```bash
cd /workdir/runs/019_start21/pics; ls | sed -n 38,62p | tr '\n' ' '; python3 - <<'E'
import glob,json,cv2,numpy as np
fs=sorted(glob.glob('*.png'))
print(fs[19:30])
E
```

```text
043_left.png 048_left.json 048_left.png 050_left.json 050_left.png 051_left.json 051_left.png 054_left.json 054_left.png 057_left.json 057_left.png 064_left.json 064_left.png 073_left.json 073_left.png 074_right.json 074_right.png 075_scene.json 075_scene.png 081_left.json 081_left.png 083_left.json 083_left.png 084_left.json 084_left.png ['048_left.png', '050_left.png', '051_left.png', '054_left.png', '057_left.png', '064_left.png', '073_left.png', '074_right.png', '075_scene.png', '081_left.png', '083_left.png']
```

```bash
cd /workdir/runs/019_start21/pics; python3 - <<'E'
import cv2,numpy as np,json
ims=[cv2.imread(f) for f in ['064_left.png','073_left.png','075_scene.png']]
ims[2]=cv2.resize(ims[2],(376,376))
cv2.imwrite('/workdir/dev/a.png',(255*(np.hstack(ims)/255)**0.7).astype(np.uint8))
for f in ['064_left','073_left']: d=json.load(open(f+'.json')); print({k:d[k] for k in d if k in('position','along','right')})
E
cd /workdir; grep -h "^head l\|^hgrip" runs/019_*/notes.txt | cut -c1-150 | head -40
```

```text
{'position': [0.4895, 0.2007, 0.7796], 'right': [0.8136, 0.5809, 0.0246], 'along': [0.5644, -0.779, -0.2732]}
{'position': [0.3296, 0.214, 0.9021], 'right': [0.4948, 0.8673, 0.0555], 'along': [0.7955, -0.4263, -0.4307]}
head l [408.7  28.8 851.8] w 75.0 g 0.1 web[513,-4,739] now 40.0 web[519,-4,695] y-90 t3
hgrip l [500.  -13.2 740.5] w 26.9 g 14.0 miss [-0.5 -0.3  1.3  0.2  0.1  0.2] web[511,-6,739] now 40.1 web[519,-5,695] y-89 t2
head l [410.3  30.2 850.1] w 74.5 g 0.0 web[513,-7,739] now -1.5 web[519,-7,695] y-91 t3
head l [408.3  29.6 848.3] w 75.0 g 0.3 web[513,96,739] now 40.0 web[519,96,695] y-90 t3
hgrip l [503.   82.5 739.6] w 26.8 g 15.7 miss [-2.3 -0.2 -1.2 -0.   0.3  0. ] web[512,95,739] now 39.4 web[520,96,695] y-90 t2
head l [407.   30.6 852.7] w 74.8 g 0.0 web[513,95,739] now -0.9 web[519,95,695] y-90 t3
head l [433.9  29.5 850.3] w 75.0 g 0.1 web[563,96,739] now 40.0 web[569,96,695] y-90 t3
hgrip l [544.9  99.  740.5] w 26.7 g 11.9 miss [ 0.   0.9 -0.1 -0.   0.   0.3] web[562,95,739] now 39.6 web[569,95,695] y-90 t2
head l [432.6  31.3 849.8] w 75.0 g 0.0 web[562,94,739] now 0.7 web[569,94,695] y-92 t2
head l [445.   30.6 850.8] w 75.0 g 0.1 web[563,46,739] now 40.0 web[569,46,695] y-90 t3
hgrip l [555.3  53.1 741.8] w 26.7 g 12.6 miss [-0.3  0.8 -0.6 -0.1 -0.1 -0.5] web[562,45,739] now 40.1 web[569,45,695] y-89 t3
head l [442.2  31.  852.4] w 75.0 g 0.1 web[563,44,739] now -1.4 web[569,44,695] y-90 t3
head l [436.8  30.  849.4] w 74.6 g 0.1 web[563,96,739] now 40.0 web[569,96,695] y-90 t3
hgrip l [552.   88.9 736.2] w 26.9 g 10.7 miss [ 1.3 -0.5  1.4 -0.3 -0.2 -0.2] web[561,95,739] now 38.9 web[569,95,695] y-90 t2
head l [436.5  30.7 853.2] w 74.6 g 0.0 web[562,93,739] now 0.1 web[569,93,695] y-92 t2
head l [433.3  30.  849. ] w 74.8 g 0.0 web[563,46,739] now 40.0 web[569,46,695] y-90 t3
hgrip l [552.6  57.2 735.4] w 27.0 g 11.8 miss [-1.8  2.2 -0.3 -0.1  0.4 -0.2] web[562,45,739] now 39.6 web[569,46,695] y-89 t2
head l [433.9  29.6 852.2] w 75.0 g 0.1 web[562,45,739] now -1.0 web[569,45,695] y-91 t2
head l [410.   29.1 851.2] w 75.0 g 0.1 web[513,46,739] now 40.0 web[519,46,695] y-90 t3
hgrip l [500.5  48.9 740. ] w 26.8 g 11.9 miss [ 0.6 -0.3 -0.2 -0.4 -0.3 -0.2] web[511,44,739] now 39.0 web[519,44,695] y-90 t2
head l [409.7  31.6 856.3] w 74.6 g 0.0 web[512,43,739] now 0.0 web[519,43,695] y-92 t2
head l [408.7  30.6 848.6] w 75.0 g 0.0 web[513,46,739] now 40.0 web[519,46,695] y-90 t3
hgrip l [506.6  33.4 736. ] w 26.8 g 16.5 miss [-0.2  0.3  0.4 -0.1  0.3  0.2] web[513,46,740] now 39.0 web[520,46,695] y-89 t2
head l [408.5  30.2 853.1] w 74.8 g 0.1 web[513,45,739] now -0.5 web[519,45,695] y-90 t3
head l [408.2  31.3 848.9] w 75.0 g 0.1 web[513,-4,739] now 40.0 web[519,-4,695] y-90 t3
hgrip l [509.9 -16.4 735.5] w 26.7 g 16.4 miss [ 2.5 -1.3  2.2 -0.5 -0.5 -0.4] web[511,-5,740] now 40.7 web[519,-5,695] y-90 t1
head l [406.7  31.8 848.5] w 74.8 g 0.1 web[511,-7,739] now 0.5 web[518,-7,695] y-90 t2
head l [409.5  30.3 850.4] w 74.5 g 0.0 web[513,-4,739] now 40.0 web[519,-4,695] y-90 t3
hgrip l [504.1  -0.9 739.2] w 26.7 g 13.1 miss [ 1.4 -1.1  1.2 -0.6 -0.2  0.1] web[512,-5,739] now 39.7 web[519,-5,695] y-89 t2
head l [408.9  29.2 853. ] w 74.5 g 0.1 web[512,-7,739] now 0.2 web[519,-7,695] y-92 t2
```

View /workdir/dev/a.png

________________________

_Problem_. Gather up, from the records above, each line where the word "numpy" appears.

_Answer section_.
import glob,json,cv2,numpy as np
import cv2,numpy as np,json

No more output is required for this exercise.